Lili hanya bisa menunduk, ia menahan tangisnya. Matanya sudah akan menghujani tanah ini. 

"Eh lo gak tahu diri ya" Yuni yang dari tadi hanya melihat, kini ia mulai membuka suara. "Gue tahu temen gue ini masih polos, dia masih kayak anak kecil. Lo yang udah dewasa gak seharusnya bilang kayak gitu, seengaknya hargai dikit. Dia udah nunggu 4 jam 57 menit gak banyak orang yang mau nunggu selama itu, contohnya elo yang hanya bisa nunggu cuma 4 menit 57 detik. Dia berangkat satu jam lebih cepat cuma gamau lo nunggu dia. Emang cuma lo yang sibuk disini? Dia juga sibuk Dan Aku sedih kesibukannya hanya untuk Pria yang bahkan tidak pernah menghargainya" Marah Yuni meledak.
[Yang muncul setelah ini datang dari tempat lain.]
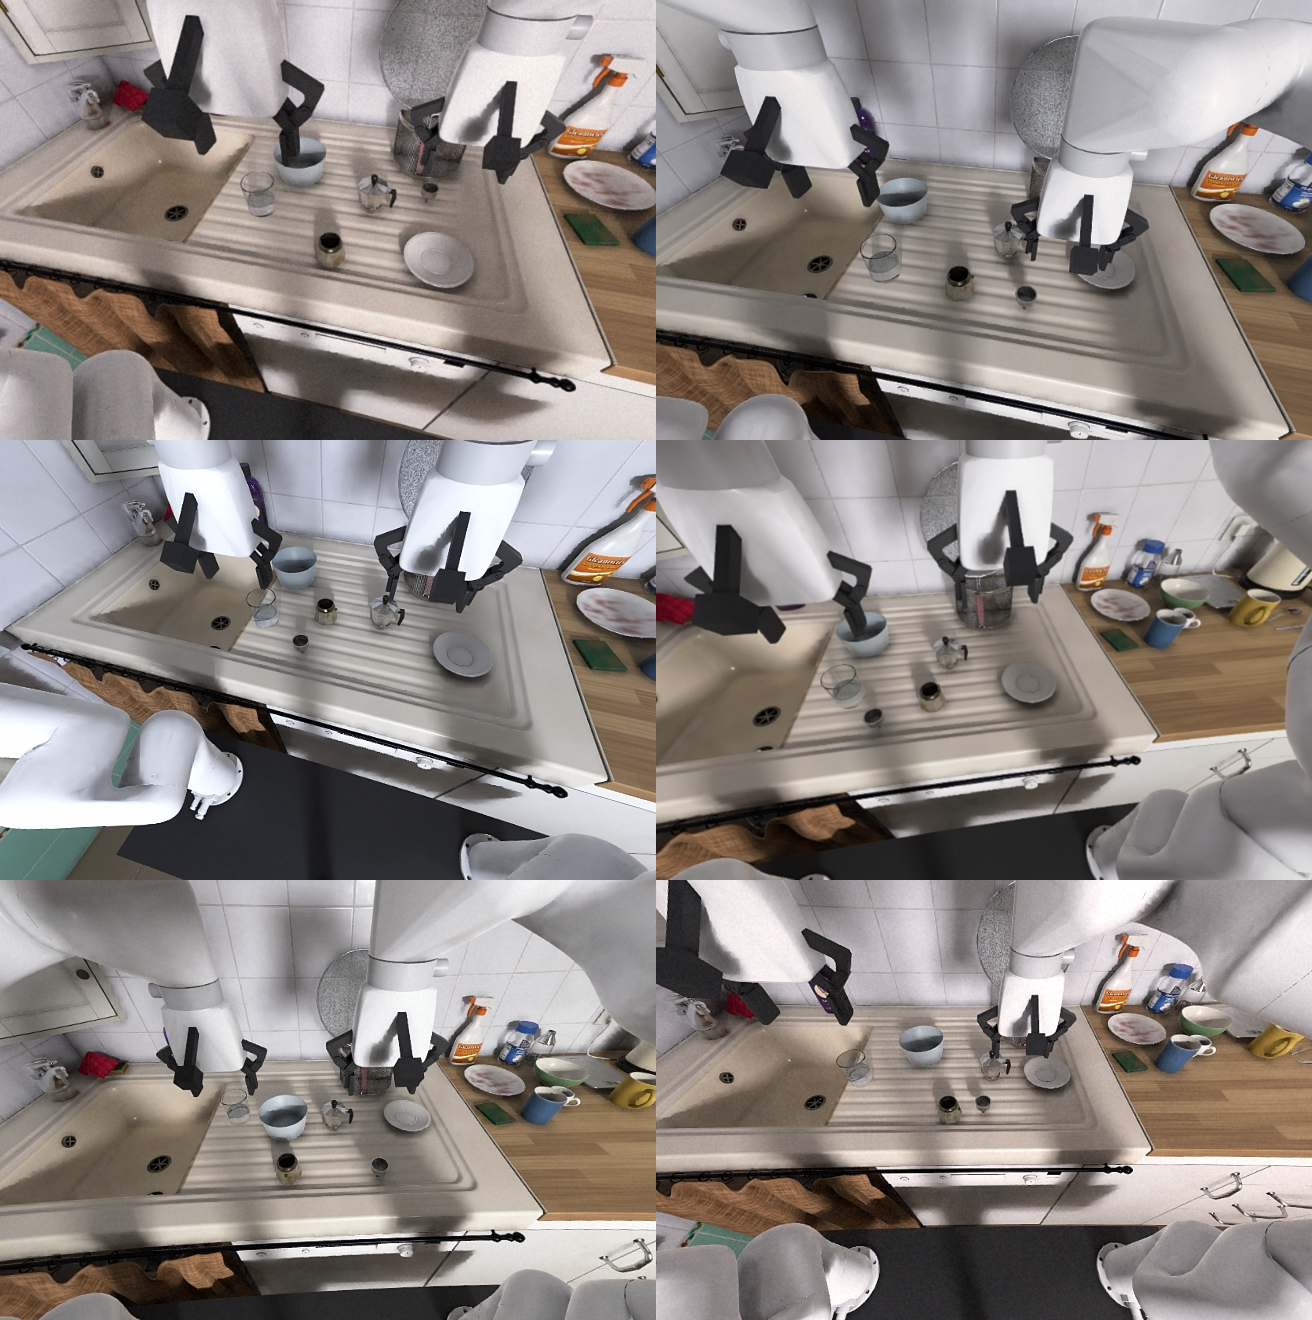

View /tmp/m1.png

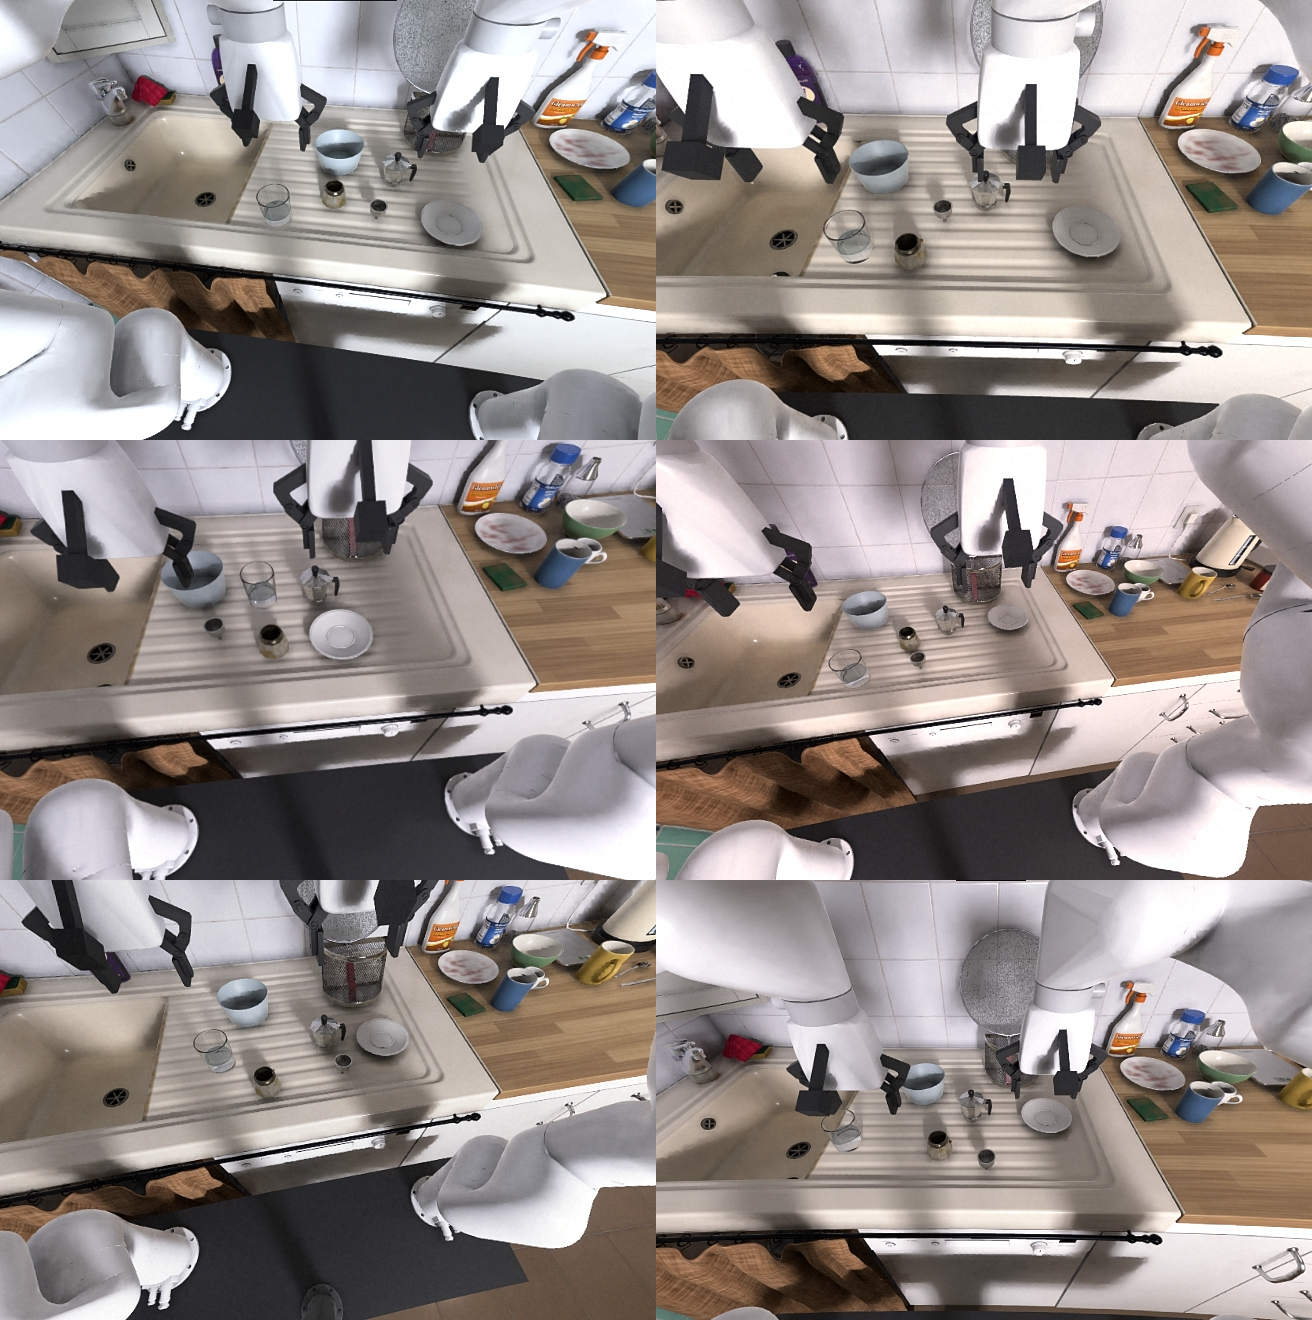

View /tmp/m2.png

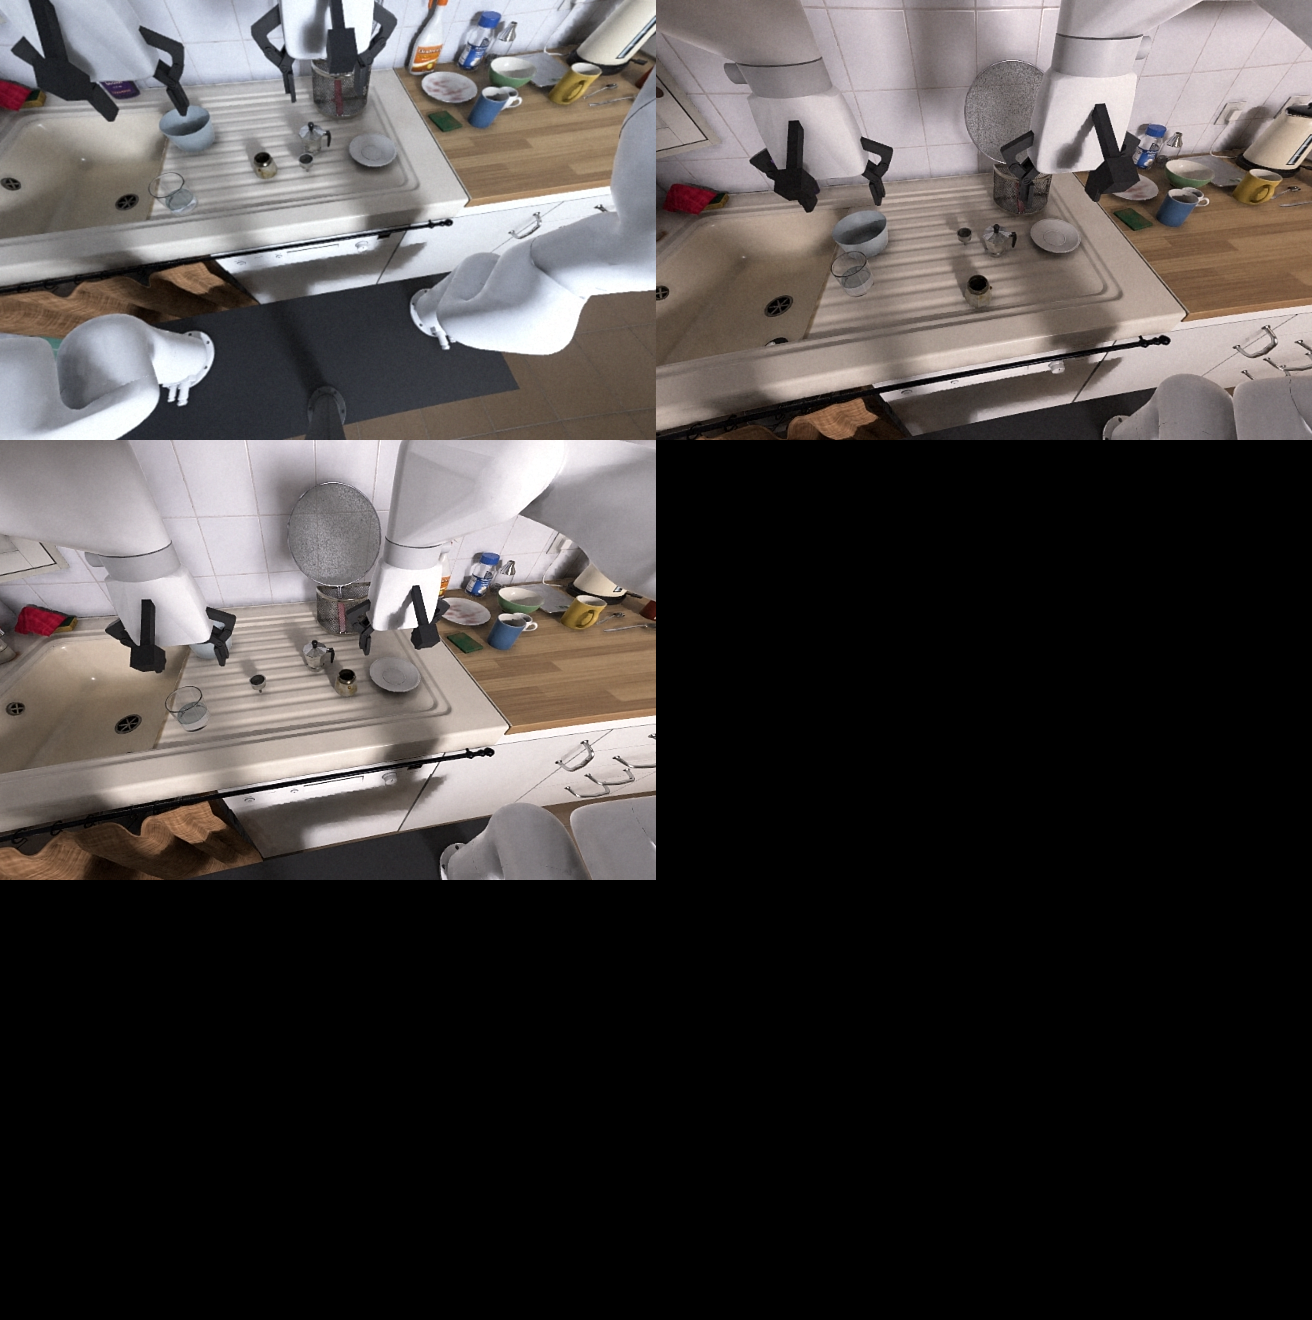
"Ah sudahlah gue gak punya banyak waktu untuk berdebat dengan hati beku kayak lo. Ayok Li" Yuni menyeret tangan Lili untuk pulang. Lili hanya diam berjalan. Ia memandang punggung pria dibelakangnya. Mungkin Yuni memang benar. Ia tidak seharusnya berjuang untuk orang yang bahkan tidak menghargainya. Lalu apakah ia harus menyerah? 

Aidan hanya berdiri disana. Ada sesuatu yang mengganjal di hatinya. Entah perasaan apa ini yang menyelimuti dirinya. Ia menatap kepergian gadis itu. Gadis itu lama-lama menjauh lalu hilang dari pandangannya. Gadis itu sangat mengejar ngejarnya. Namun sampai kapan itu akan terjadi? Ia mungkin bisa merasa lelah dan pergi lalu menghilang dari pandangannya. Jika itu terjadi seharusnya bagus, namun jauh dilubuk hatinya akan ada ruang yang hampa.

^v^

Malam berselimut dengan hening dan dinginnya udara. Semuanya sudah terlelap dalam mimpinya. Namun Lili masih berkutik dengan laptopnya. Laptop dari ayahnya itu benda berharga yang ia sayangi.